今から十年前……八歳の誕生日を迎えてから、毎日同じ夢を見ていたこと。
その夢は、いつもあの卒業記念パーティーの婚約破棄から始まっていたこと。
その後、ナディア達が“迷宮刑”に処せられ、ここに堕とされていたこと。
そんなナディア達を、僕はただ傍観していたこと。
「……でも、僕はほんの小さな好奇心で、君達の婚約破棄に介入した。そうしたら、僕も一緒にこの迷宮に堕とされることになった」
そう……そして、僕はヘルハウンドに襲われたところで、君が僕を庇って噛み殺されてしまったんだ……。

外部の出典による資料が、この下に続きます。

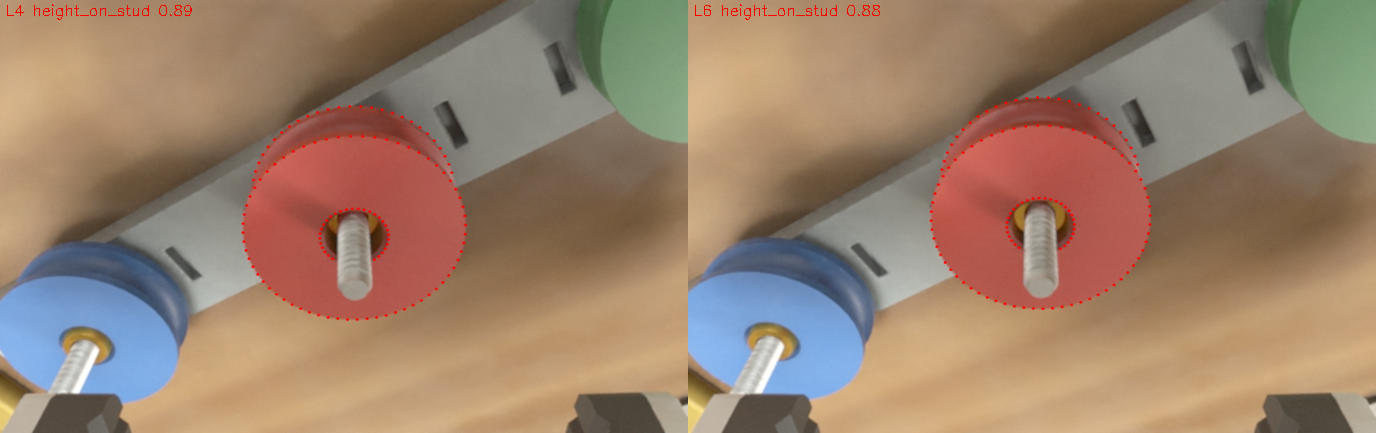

「それから僕は、ただ君を救いたい一心で、夢の中でこの迷宮に挑み続けた。毎日、毎日、何十回、何百回、何千回と」
「…………………………」
「そのための強さだって手に入れた。君も見たあの合成魔法はその一つで、他にも魔力の最大容量を増やすための訓練も十年続けてきた」
「……どうして、そこまでしたのですか? ただの夢の話ですし、現実と同じかどうかも分かりません。何より、そんなにつらい思いをしたのであれば、ただの傍観者に戻れたはずなのに……」
今まで静かに僕の話を聞いてくれていたナディアが、おずおずと尋ねる。
どうして、そこまでした、か……。
そんなの、答えは一つしかない。
そして……僕は告げよう。
僕の、この決意と想いを。
「……僕は、あの夢の中で初めて迷宮に堕とされて、君が僕を庇った時に、心配かけまいとする君の笑顔が……優しさが、今もこの胸に焼き付いています」
「………………………」
「夢の中でのことを、何を馬鹿なことをと思うかもしれません。ですが、僕はあの時からずっと……」
そう言って一拍置き、すう、と息を吸うと。
「あなたが……ナディアが、好きだから」
「あ……」
僕の告白に、ナディアが目を見開く。
あはは……夢の中で出逢って、それから君のことを好きになって、今に至るだなんて、ナディアからしたらいい迷惑かもしれないな……。
そう思い、僕は思わず苦笑すると……っ!?
「ナ、ナディア!?」
「私は……私は、イヴァンの言葉を信じます……っ! あなたはずっと、入学の日に出逢ってからずっと、私のことを大切にしてくださいました! 私を見ていてくださいました! 私を認めてくださいました! 誰からも必要とされていなかった、この私を!」
僕の首に腕を回し、強く抱きしめながらナディアが、思いの丈をぶつける。
何より……こんな僕の言葉を、信じてくれるなんて……。
「知っていますか? あなたがいてくださったことで、私がどれだけ救われたか……! どれだけ、私の中にあなたがいらっしゃるか……!」
「それは……」
「もう、私はあなたなしでは生きてはいけないのです……! 誰よりも……世界中の誰よりも愛している、あなたなしでは……!」
「あ……」
ナディアが僕の告白に応え、そう告げて涙を零しながら微笑んだ。
そして……僕の頬を、そっと撫でてくれた。
「ナディア……ナディア……!」
「イヴァン……イヴァン……!」
十年間、幾千の夢と死を乗り越え、僕は、この控えめで、優しくて、可愛くて、努力家で、ひたむきで、世界中の誰よりも愛しているナディアと、死と絶望の漂う迷宮の中で結ばれた。